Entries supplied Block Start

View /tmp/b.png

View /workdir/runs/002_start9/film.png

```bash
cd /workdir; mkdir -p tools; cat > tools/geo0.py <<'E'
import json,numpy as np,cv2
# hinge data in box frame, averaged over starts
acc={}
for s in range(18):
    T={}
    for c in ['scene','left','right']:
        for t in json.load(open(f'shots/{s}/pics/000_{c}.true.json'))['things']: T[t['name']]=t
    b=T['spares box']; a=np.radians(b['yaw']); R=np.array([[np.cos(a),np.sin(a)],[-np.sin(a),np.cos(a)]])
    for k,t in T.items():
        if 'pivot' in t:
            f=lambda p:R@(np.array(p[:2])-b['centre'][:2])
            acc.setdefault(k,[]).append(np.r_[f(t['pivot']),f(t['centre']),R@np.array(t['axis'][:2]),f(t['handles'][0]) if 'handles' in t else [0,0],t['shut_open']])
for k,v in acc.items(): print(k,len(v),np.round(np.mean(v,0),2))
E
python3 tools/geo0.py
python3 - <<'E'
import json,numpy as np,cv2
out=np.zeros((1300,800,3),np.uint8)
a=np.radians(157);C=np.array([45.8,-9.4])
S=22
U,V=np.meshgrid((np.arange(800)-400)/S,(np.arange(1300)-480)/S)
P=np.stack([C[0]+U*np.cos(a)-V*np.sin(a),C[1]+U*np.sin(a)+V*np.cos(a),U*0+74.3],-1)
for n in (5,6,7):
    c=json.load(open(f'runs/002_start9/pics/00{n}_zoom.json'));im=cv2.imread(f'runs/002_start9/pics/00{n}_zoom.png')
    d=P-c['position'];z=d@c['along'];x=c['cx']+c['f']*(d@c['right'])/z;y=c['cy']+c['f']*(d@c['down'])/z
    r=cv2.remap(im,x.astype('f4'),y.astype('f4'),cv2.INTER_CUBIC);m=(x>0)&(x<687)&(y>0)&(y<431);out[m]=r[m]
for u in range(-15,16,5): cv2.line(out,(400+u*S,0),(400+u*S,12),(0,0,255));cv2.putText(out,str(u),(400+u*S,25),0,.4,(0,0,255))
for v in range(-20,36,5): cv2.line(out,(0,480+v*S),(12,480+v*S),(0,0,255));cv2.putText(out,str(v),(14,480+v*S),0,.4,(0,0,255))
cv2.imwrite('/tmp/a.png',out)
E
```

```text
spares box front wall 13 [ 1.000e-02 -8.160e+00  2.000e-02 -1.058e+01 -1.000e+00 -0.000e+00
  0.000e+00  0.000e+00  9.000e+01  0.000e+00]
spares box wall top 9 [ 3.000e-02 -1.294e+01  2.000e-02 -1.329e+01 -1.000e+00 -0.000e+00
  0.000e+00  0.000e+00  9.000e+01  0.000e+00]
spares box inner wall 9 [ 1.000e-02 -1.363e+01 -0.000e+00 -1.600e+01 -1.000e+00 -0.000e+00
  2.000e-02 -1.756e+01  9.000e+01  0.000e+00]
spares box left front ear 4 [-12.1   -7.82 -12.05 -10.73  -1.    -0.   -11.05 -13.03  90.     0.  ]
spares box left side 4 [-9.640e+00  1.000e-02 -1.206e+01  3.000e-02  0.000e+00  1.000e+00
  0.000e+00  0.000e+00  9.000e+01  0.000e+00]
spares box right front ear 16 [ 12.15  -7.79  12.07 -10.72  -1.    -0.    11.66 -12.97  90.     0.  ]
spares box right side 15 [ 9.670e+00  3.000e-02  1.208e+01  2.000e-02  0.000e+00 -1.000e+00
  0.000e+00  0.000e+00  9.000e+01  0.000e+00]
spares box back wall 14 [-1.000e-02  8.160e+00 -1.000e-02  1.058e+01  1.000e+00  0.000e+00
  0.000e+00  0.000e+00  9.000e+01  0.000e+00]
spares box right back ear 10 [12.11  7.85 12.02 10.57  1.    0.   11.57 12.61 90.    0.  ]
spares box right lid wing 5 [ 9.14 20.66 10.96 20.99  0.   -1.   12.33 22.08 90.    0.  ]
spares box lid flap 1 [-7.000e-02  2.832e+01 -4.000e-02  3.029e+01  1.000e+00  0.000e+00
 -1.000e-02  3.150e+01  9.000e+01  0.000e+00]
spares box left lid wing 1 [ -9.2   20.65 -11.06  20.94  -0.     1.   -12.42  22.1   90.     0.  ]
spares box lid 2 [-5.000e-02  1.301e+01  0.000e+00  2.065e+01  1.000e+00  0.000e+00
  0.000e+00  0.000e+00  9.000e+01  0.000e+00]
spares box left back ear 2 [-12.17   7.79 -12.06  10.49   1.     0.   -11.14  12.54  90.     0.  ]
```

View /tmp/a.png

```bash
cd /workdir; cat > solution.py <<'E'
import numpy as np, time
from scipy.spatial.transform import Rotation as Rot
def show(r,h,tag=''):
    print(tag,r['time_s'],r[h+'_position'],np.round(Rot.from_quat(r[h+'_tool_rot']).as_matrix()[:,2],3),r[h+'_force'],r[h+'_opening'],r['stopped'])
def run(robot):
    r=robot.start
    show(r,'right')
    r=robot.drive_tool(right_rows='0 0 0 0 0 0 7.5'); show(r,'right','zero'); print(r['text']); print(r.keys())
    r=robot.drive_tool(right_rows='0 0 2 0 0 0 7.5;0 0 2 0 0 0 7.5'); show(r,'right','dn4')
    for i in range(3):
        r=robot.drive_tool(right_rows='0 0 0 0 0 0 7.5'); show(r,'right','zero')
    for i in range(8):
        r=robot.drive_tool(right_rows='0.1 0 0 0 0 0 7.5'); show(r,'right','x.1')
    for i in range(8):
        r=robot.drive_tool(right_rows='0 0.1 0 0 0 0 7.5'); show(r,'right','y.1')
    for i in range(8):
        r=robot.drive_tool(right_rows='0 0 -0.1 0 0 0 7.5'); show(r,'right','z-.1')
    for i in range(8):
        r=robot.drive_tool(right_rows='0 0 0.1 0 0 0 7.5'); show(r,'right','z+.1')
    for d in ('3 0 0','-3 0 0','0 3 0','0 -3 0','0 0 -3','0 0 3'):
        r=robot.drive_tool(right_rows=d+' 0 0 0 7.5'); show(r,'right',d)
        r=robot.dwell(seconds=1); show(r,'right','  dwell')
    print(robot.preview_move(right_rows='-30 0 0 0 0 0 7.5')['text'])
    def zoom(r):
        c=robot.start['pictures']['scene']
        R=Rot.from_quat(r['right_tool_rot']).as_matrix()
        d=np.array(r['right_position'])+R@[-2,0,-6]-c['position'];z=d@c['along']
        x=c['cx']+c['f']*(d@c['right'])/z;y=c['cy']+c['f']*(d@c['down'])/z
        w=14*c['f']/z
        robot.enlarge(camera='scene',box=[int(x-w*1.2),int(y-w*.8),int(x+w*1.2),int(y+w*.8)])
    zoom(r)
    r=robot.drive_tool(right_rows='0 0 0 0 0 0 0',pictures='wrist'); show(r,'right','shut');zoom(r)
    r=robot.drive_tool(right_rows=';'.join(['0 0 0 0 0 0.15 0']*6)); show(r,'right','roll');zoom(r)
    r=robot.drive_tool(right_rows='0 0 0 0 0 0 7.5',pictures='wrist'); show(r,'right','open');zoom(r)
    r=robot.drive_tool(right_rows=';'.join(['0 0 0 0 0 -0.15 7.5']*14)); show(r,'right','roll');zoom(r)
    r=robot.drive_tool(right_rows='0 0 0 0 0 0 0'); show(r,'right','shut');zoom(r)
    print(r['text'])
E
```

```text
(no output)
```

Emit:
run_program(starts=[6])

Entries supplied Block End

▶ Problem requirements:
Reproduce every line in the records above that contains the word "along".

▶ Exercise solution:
    d=P-c['position'];z=d@c['along'];x=c['cx']+c['f']*(d@c['right'])/z;y=c['cy']+c['f']*(d@c['down'])/z
        d=np.array(r['right_position'])+R@[-2,0,-6]-c['position'];z=d@c['along']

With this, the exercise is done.